The makers say so themselves. Amid the emerging price war, an Anthropic spokesman told the Wall Street Journal that companies now judge models on price per task, what it costs to finish a job start to finish, rather than price per token. You end up paying for the result, and for producing it the thousandth time someone needs it. That is where how a system is built starts to matter more than which model it uses.
Where the money actually goes
Most systems that answer questions about documents read the document at the moment the question is asked. One approach feeds the whole document to the model and asks; another finds the relevant passages first and feeds only those. Both are reasonable, and the second is the common default. Both also redo the same work on every question, re-reading the text and working out the same cross-references and definitions each time. For a team asking many questions of the same documents, that is the same work, paid for again and again. It is also the least reliable way to do it, since models get worse as the input gets longer even when the right passage is right there, and Stanford's RegLab has shown how often legal answers cite a source that does not actually support them.

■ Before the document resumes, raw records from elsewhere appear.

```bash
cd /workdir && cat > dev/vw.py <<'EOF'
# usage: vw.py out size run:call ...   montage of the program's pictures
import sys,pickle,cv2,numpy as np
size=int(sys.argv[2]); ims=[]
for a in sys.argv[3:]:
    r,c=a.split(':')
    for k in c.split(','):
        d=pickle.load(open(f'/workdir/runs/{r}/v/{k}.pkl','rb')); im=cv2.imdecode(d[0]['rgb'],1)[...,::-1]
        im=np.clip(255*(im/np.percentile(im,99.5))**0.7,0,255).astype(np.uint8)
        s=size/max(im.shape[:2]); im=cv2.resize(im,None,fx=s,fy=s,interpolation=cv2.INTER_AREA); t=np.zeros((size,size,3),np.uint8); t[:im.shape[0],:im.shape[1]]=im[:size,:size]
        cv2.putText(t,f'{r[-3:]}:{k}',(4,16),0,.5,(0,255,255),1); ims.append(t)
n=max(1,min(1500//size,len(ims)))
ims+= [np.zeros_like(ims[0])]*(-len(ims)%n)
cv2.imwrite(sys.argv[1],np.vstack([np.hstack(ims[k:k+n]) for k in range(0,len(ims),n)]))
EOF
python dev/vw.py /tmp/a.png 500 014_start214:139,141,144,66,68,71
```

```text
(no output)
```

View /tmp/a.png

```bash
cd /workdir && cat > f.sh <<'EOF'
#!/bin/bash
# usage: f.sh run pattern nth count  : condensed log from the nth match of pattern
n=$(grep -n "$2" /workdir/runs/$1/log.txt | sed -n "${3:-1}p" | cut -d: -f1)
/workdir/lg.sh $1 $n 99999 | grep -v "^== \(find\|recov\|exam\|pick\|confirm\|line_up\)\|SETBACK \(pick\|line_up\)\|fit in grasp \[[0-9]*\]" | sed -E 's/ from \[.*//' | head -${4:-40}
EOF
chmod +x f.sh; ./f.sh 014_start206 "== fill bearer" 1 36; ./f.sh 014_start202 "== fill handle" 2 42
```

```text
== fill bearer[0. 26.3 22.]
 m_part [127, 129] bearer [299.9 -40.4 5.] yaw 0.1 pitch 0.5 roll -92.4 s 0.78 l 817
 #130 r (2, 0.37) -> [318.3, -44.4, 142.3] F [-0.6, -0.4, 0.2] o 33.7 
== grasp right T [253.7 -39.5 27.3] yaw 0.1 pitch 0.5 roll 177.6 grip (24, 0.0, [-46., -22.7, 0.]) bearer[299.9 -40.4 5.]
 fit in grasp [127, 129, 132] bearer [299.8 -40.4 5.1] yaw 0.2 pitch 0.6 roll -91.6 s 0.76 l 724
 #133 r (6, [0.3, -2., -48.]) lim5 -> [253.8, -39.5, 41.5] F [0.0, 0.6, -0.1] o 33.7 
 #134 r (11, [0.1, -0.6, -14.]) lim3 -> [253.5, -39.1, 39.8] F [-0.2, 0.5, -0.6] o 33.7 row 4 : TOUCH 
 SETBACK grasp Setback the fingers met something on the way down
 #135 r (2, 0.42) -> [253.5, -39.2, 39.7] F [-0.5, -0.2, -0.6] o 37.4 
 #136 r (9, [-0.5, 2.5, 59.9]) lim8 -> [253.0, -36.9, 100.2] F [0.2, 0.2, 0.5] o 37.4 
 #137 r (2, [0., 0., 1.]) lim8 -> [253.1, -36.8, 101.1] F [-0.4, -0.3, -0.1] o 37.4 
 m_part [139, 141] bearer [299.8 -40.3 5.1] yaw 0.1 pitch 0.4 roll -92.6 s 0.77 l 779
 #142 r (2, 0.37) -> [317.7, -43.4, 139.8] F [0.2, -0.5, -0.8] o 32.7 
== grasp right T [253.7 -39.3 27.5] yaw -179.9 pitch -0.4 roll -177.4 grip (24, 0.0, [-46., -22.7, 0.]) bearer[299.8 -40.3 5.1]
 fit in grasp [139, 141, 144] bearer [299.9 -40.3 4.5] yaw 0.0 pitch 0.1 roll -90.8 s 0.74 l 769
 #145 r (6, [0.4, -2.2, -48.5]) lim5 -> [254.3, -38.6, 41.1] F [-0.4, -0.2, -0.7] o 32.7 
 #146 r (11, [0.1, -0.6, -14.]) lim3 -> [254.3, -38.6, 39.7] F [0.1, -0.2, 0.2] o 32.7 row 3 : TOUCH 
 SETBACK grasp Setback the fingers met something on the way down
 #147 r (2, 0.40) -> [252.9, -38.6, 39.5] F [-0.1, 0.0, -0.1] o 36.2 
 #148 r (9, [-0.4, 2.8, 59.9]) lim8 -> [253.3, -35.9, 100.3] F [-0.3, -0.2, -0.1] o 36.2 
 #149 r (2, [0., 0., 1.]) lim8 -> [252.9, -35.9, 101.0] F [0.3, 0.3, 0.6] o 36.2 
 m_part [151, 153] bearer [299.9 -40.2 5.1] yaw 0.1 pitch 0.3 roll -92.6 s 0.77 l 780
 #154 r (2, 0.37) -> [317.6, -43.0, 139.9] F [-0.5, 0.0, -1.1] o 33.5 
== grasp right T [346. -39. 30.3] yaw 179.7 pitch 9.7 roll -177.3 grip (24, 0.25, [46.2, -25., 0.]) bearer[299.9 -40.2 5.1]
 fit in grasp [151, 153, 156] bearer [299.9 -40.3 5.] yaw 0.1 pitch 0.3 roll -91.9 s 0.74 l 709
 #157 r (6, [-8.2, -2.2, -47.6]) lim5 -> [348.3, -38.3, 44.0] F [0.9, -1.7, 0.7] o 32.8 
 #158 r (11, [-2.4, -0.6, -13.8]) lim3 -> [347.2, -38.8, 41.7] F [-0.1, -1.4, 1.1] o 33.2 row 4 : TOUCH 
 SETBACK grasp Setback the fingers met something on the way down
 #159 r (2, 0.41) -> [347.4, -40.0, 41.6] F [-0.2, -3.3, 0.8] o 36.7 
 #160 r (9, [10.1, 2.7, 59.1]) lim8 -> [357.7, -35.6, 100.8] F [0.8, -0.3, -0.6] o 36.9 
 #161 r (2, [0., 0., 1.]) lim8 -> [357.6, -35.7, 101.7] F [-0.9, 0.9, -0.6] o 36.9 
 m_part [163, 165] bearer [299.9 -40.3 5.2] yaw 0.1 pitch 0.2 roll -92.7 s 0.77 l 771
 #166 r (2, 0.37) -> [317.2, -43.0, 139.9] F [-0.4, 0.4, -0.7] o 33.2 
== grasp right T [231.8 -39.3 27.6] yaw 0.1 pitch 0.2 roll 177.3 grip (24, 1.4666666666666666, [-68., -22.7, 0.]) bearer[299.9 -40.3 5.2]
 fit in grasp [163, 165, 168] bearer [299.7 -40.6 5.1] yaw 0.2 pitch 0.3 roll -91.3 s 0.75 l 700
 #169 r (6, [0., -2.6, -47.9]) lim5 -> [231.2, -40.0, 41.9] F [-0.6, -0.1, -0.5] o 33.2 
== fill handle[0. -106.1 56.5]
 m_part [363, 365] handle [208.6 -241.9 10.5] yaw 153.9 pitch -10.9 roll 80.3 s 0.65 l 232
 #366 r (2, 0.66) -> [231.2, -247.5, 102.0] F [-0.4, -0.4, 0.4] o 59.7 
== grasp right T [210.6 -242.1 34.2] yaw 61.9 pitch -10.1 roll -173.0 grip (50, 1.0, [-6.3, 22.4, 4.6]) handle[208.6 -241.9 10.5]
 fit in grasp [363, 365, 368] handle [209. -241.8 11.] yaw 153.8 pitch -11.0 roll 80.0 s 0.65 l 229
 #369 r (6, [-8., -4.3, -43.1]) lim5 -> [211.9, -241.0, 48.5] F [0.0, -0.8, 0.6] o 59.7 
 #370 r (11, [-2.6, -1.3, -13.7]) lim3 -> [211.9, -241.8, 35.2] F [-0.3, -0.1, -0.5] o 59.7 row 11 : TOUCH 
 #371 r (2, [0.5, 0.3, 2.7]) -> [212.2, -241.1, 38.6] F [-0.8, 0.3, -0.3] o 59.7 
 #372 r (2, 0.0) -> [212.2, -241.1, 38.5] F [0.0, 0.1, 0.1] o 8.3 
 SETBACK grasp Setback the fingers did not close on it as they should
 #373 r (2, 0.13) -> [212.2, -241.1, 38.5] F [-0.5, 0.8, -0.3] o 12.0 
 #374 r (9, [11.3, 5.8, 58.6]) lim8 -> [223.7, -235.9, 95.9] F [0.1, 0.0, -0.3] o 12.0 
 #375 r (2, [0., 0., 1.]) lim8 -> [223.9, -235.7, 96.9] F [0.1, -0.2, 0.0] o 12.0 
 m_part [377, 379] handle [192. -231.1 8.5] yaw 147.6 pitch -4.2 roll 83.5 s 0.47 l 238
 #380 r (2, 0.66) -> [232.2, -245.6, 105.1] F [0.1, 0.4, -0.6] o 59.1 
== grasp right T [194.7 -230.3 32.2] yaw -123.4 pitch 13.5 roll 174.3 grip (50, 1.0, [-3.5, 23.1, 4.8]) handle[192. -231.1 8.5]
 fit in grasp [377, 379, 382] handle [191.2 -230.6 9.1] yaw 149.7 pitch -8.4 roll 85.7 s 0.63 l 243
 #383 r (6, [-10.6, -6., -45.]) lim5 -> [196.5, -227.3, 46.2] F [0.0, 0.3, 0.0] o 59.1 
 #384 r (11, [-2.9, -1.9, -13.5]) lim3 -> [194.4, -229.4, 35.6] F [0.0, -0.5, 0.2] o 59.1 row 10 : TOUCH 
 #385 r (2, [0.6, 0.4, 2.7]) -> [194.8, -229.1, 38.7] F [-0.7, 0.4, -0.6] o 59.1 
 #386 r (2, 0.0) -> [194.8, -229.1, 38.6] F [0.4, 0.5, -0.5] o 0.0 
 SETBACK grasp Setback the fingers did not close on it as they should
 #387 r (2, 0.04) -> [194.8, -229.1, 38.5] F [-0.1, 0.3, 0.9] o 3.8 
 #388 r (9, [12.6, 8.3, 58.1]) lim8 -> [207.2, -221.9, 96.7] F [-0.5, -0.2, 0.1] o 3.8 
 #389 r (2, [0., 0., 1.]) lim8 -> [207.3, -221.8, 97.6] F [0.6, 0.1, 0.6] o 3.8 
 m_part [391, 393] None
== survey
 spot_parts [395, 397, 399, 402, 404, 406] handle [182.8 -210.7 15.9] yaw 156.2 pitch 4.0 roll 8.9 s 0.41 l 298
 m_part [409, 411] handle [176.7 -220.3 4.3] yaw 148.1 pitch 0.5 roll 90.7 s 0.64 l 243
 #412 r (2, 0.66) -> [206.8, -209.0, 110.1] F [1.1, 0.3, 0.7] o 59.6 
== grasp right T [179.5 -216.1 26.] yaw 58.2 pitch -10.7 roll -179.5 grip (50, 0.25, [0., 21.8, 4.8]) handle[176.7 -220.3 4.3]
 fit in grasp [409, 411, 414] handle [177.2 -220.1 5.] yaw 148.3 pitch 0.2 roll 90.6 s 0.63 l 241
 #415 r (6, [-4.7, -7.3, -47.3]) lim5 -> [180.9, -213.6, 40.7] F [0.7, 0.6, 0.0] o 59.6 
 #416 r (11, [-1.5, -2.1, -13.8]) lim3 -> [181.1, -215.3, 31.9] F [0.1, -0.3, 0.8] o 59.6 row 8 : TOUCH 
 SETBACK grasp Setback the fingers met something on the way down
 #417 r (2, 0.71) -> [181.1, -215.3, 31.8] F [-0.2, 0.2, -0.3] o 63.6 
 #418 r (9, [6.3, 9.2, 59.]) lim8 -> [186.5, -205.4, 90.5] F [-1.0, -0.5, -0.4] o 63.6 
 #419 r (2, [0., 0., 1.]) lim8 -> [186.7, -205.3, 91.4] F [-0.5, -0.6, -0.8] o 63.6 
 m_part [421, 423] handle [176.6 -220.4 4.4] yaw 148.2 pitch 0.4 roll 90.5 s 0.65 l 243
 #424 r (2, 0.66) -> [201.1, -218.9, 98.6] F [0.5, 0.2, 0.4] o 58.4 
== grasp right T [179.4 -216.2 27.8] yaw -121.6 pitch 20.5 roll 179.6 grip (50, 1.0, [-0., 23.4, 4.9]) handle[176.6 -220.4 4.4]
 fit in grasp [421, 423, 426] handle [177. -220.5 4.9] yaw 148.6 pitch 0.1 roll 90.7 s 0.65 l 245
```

The alternative is to do that work once, when a document first comes in, and save the result as organized data that later questions read from instead of working it out again. The hard, error-prone step happens up front, on a document that is not going to change, where the result can be checked once rather than trusted blind on every question.
Where the gap opens
How much you save comes down to two things: how often you ask, and across how many documents.
Ask one question and re-reading actually wins, because organizing the document up front costs more than simply reading it once. But organizing is a one-time cost, and every question after it is cheap: each one looks up only the part it needs instead of reading the whole thing again. Each of those lookups runs roughly ten times cheaper than a full re-read. The savings pile up fast. Somewhere around the fifth question they cover the up-front cost, and by the hundredth, re-reading the entire document every time looks absurd.
The bigger gap shows up across many documents. Ask which of ten thousand contracts renew next quarter under a given liability cap. Answering that by reading all ten thousand is wildly expensive, and more than any single model can take in at once. Against the organized version it is one lookup. That is less about cost than about possibility: the difference between a question you can ask any time and one you would never bother to ask at all.
One more saving sits on top. Not every step needs the most powerful model - the simpler parts run fine on smaller, cheaper ones, and the top model is saved for what genuinely needs it. That is much of what the price war is about, and it stacks with doing the work once: a cheaper model that no longer re-reads the same contract every time is cheaper still.
What this means if you are buying
The models will keep improving and keep fighting over price, and you don't have to pick the winner. What matters more is the system underneath: whether it keeps paying to re-read your documents, or does the work once and reuses it. As running AI gets more expensive, that gap only widens.
Through all of it, the value sits in your own organized record more than in any model on top of it. That record is what we build, but the point stands without us: treating AI as free to run is ending, and the systems that last are the ones that stop paying to read the same page twice.